We are supporting projects in communities that share a landscape with elephants. Many hon. Members dwelt on the role of the Foreign Office and, in particular, DFID. We recognise that the money to be made from poaching can be a huge temptation to get involved, so we must continue working closely with DFID and the Foreign Office to create viable alternative livelihoods, but hon. Members will be aware that there are tight controls on official development assistance classification.
I reiterate our shared goal of ending poaching and saving elephants. That means taking not just symbolic action on domestic ivory, but action that works. The Government are committed to introducing the most effective ban possible on ivory. That means that we must ensure that our rules are robust and proportionate and will achieve the aim of ending the poaching of elephants. We need to foster truly international action to tackle the demand that drives poaching, enforce rules more effectively and strengthen criminal justice, as well as supporting communities affected by poaching. The UK continues to be a world leader in the fight to protect wildlife, but we know that there is more to be done. Our consultation on plans for even stronger action will soon be launching.

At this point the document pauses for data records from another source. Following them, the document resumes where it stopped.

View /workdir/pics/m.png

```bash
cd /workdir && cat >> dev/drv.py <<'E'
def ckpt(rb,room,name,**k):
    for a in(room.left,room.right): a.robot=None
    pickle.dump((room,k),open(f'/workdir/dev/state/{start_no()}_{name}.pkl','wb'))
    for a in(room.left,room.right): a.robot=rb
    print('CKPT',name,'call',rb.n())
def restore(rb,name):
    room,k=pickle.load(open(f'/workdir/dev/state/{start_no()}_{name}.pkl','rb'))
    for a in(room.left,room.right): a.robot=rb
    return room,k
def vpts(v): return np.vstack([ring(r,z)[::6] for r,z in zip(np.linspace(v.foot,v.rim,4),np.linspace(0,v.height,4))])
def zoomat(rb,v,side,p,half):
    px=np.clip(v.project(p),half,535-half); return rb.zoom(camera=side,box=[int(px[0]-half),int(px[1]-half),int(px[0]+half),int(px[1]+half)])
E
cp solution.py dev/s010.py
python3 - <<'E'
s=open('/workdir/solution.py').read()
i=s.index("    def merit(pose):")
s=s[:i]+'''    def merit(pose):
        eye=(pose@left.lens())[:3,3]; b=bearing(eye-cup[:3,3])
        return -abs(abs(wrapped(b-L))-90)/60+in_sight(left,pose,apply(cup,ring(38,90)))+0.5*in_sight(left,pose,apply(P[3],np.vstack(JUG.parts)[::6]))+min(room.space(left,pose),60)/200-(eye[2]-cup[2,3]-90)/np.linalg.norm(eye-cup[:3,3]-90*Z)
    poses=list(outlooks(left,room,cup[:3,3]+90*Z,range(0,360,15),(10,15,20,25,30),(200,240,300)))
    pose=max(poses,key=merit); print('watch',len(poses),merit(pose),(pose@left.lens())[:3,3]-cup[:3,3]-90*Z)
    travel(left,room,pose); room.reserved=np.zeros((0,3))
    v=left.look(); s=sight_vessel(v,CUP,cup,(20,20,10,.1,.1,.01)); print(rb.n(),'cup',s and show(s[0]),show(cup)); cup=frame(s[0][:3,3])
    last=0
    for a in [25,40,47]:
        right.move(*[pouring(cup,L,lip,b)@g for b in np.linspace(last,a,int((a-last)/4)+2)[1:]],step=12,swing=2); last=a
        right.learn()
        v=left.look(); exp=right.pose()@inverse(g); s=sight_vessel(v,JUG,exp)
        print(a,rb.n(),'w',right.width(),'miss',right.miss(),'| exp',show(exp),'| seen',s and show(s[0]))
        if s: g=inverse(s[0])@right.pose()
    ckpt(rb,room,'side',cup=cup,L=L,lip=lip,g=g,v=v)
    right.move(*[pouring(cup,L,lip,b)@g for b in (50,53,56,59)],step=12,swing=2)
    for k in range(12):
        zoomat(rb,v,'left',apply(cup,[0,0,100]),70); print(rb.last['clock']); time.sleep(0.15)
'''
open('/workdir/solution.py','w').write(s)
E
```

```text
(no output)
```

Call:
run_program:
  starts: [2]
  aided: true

That will enable us to ensure even better protection of our majestic wildlife for generations to come.
I have listened carefully to today’s debate and, in particular, the discussion on antiques and verification; there was talk of certification and radiocarbon dating. I encourage hon. Members to contribute to the consultation and call for evidence, so that we can make progress on this matter.
Thank you for chairing the debate, Mrs Main. I will keep these remarks extremely brief. The attendance here today reflects the strength of feeling in the House and in the country about this issue. There were many contributions today. I will just thank specifically my hon. Friend the Member for Mid Derbyshire (Pauline Latham), the hon. Member for Bassetlaw (John Mann) and my right hon. Friend the Member for North Shropshire (Mr Paterson) for their passion in this Chamber and their work outside it. I thank the Minister for her update on the Government’s work and her words that the initial proposals will be among the toughest in the world, although I am disappointed that we could not come forward today with a date for the consultation. Most importantly, I thank the 107,000 people who signed the petition to ensure that we were able to hold a second debate on this issue today.
Question put and agreed to.
That this House has considered e-petition 165905 relating to the domestic ivory market in the UK.